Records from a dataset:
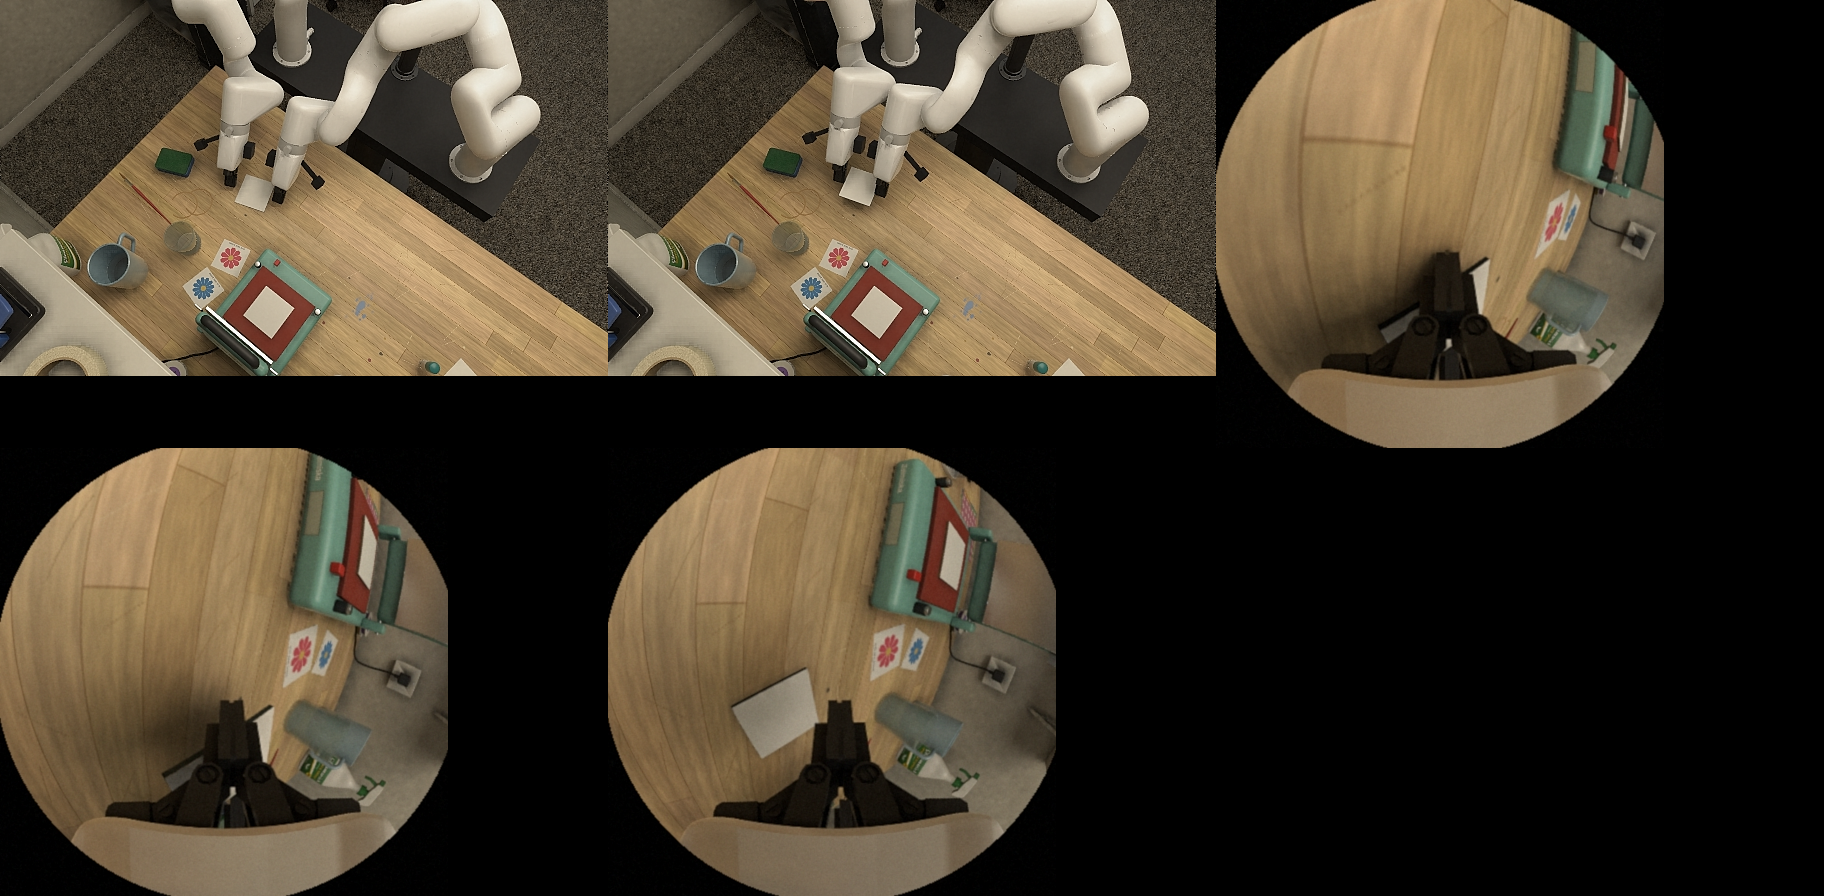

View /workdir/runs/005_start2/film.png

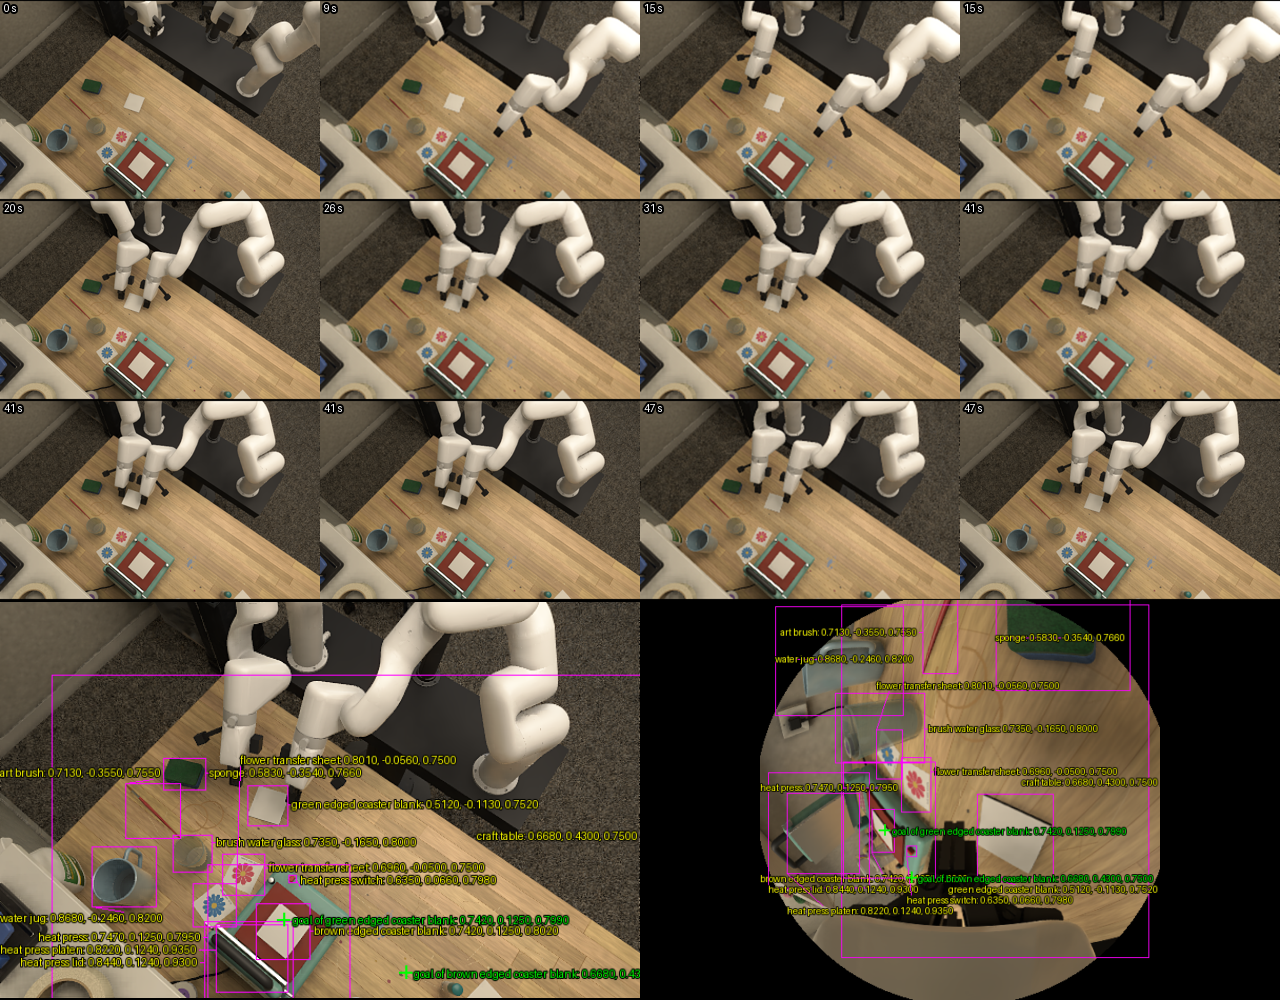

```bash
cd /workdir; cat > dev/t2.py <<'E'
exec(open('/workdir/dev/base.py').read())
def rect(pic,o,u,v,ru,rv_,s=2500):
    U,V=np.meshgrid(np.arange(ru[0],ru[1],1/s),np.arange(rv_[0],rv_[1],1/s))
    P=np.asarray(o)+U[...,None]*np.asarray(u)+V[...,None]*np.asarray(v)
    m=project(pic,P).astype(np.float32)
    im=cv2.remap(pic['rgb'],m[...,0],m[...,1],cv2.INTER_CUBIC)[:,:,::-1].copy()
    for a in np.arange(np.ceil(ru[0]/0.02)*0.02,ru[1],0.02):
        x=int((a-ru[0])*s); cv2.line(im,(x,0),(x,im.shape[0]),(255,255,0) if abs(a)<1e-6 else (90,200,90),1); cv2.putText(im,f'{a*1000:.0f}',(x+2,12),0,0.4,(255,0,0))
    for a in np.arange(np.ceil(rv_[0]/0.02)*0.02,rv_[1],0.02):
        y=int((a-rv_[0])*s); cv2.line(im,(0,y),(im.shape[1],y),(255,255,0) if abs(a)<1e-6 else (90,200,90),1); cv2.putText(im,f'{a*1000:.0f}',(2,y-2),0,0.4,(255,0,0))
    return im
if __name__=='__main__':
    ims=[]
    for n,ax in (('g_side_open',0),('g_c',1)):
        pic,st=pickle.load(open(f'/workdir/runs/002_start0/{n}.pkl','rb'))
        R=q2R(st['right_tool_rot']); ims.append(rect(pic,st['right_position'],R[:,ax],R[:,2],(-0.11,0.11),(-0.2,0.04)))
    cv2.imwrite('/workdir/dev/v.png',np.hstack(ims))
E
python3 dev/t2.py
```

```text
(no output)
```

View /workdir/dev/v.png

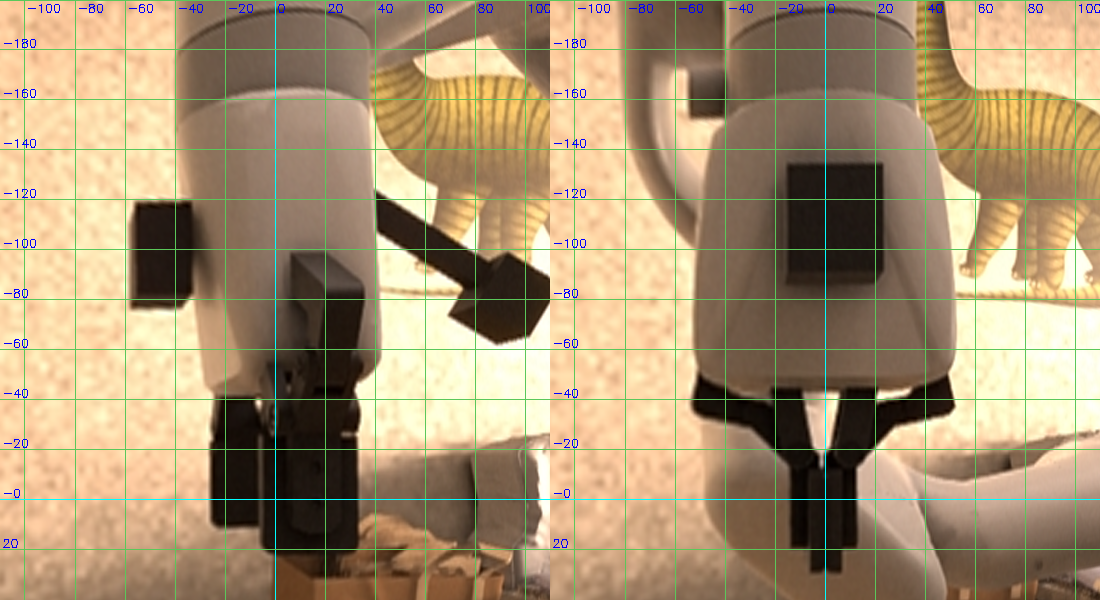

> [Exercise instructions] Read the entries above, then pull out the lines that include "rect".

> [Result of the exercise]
def rect(pic,o,u,v,ru,rv_,s=2500):
        R=q2R(st['right_tool_rot']); ims.append(rect(pic,st['right_position'],R[:,ax],R[:,2],(-0.11,0.11),(-0.2,0.04)))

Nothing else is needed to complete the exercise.